Since he was a child, Kantaro Ichinomiya has had the ability to see demons; but one day, the young Kantaro was told of a goblin so powerful that it could vanquish any foe with ease. Intrigued, his search began. Now, in the present, Kantaro works as an exorcist, banishing demons who have possessed human bodies; yet still he searches – that is, until one day, he touches a mysterious seal and releases the legend itself! His name is Haruka, he's good with the ladies, and he can kick demon butt like no other; but can he help Kantaro raise enough money for his rent?
In the mystical world of Shangri-la, demons and humans live side by side, watched over by a parthenon of ancient Chinese gods. But when normally-civilized demons start to go berserk, the gods require the services of Genjou Sanzo - a Buddhist priest with a magical gun, an evil-banishing scripture and a take-no-prisoners attitude. Aided by the ancient monkey god Son Goku, the half-demon Sha Gojyo and the demon exterminator Cho Hakkai, he sets off on a treacherous journey westward, with armies of demons, dark mages and angry gods all standing in his way...
Banishing evil spirits your favourite kind of anime? Than you should watch Tactics & Saiyuki. Both animes have some cool fighting scenes along with exorcising of evil spirits which will leave you breathless at the end of every episode craving for more.
Saiyuki and Tactics both have a fairly good, if somewhat meaningless story, and are both of good length. Tactics is a bit less guilty of the story culminating in a manner that makes one wonder if the story really needed to exist at all, and as an added bonus you won't feel the urge to kill the writers when it ends . . . because it doesn't have a sequel that is absolute garbage.
I can't really say I'm overly fond of the ED on either, but you get used to it after a few episodes in both cases -- and the mystery/boy-love theme is prevalent in both, without ever providing a decent fan-service moment in either (so people tested by the boy love in one won't be further tested by the second).
Over-all Tactics, I think, was slightly better, but both are very good.

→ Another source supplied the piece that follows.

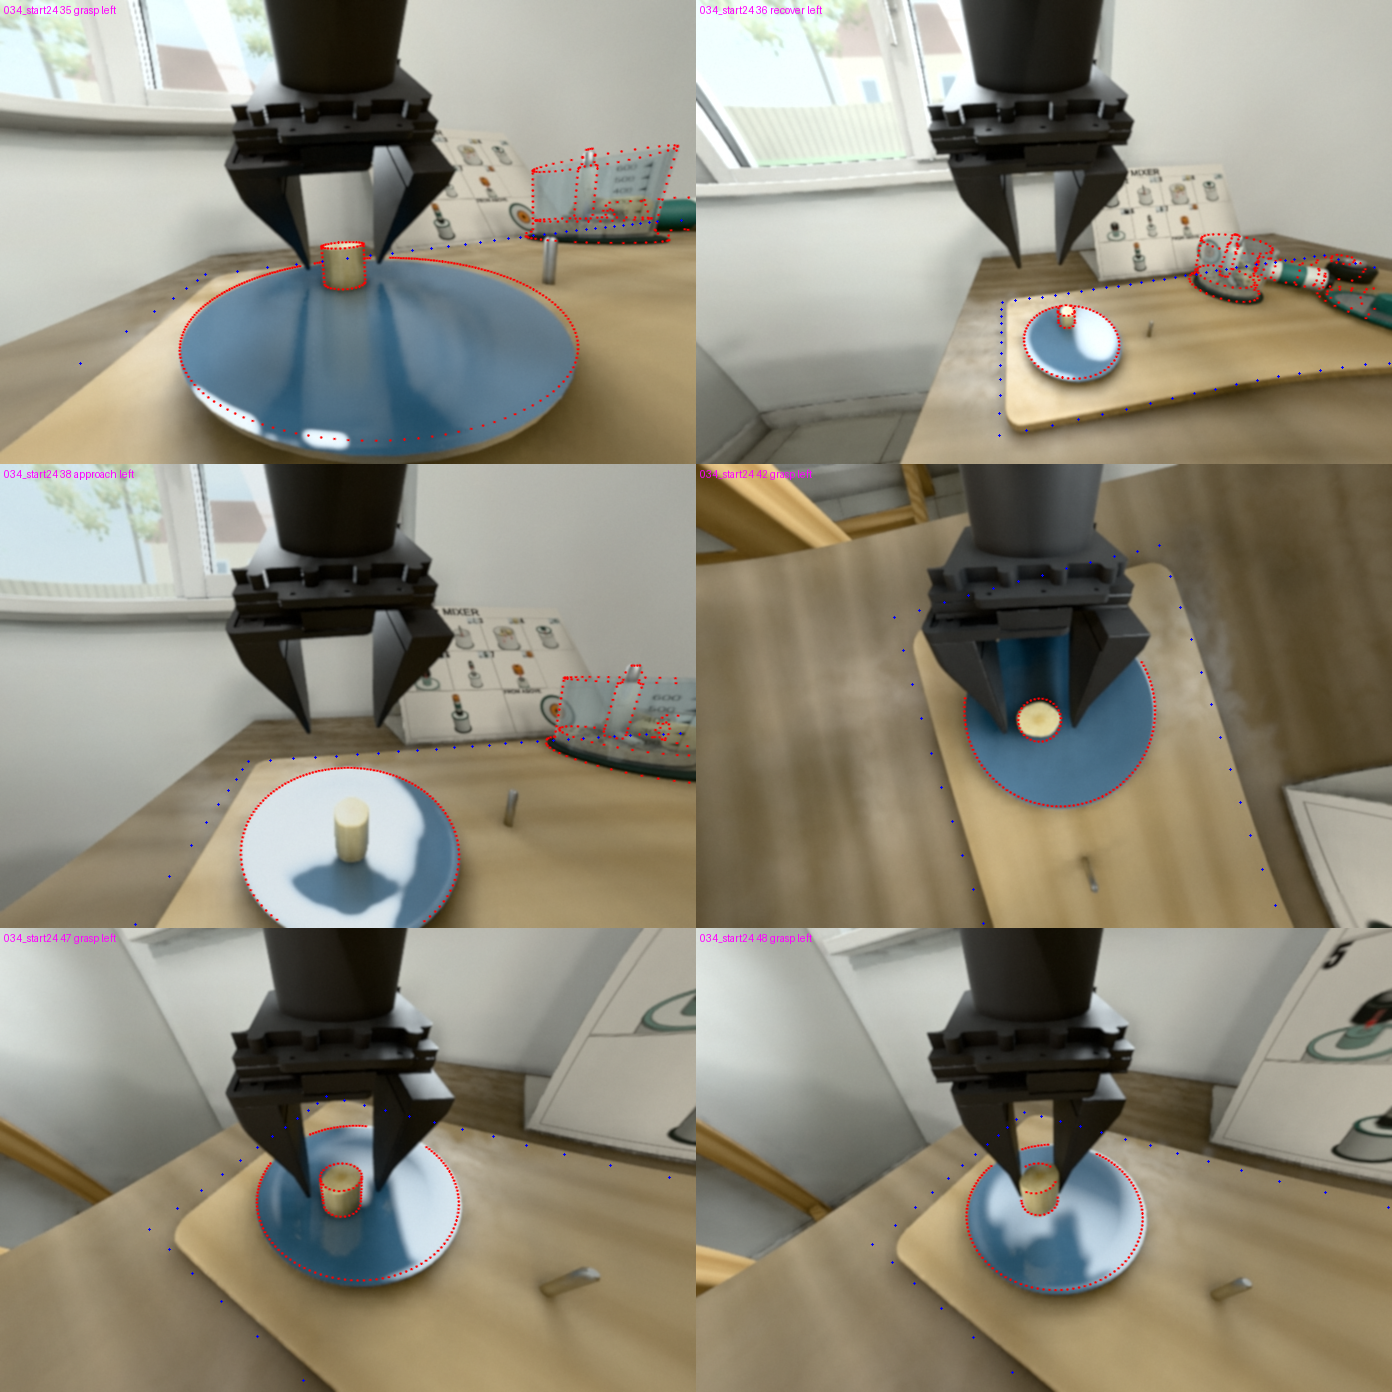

An organization known to the dark side of the world as Chronos claims to desire world peace, employing the top thirteen assassins in the world known as 'Erasers.' They each have a weapon customized to fit their style, all made out of orichalcum ore, the strongest material available on Earth. Number 13, Train Heartnet (codenamed Black Cat) is the most famous and revered of the thirteen Chronos numbers, but in the light of a tragic event he has come to question his path in life. Together with Sven Vollfied, a struggling bounty hunter and a living weapon named Eve, Train takes up a job as a bounty hunter - all the while running from the other Erasers and Creed Diskenth, a crazed man whom wants him to join the Apostles of the Stars, a group made to destroy Chronos.
Tactics and Black Cat both revolve around a somewhat serious fellow and his band of miscreants as they go after various baddies. Tactics has a permanently lighthearted feel, while Black Cat is a bit more dark. Both have various monsters/creatures and a generally slow and plodding pacing and flow. I didn't care much for either of these, but figure if you liked one you'd like the other.
An akuma is a soul which has been brought back to life through sadness and despair with the powers of Millenium Earl. Their mission is to terrorize the earth and all who dwell within it. The Black Order is a group of Exorcists that have sworn to cleanse the souls of the akuma, and collect the substance known as "innocence". This powerful substance can be used as an anti-akuma weapon, and ultimately can help destroy the evil Millenium Earl. Allen Walker is a young Exorcist who has the ability to tell who is human and who is an akuma with the help of his cursed eye. Together with the Black Order, Allen must find all 109 pieces of innocence to protect the world and defeat Earl.
D.Gray-man has a more linear story with organized enemies, whereas Tactics is based on independent episodes with completely different opponents each time. However, both anime feature cool fights against monsters. The main characters are boys of about the same age, are haunted by their past, and are seeking a way to take advantage of their ability of seeing the unseen to save people and fight demons.
The world of the supernatural is a terrifying place, especially when youkai decide to seek revenge and punish humans for their careless ways. Luckily, help is at hand in the form of a young ghoul named Kitarou, who has taken it upon himself to protect mankind from malevolent monsters. With the help of his walking, talking eyeball of a father and his various spiritual friends – including the tricky and rather smelly Nezumi Otoko, the tomboyish Neko Musume, and the elderly Sunakake Baba and Konaki Jiji – Kitarou defends the clueless humans from soul-stealing Yasha, demons of death and many, many more.
Both GeGeGe no Kitarou and Tactics are steeped in Japanese mythology and the supernatural. Both also focus on someone preventing/exorcising spirits who are causing trouble for humans. If you liked one then definitely check out the other.
While Gingitsune is more slice of life and Tactics more mystery, both shows really emphasize Japan's stories and beliefs in a way that I find interesting and endearing. They also both handle the issue of what happens when a person can see these spirits and those around them can't, though Gingitsune takes a lighter approach to the issue.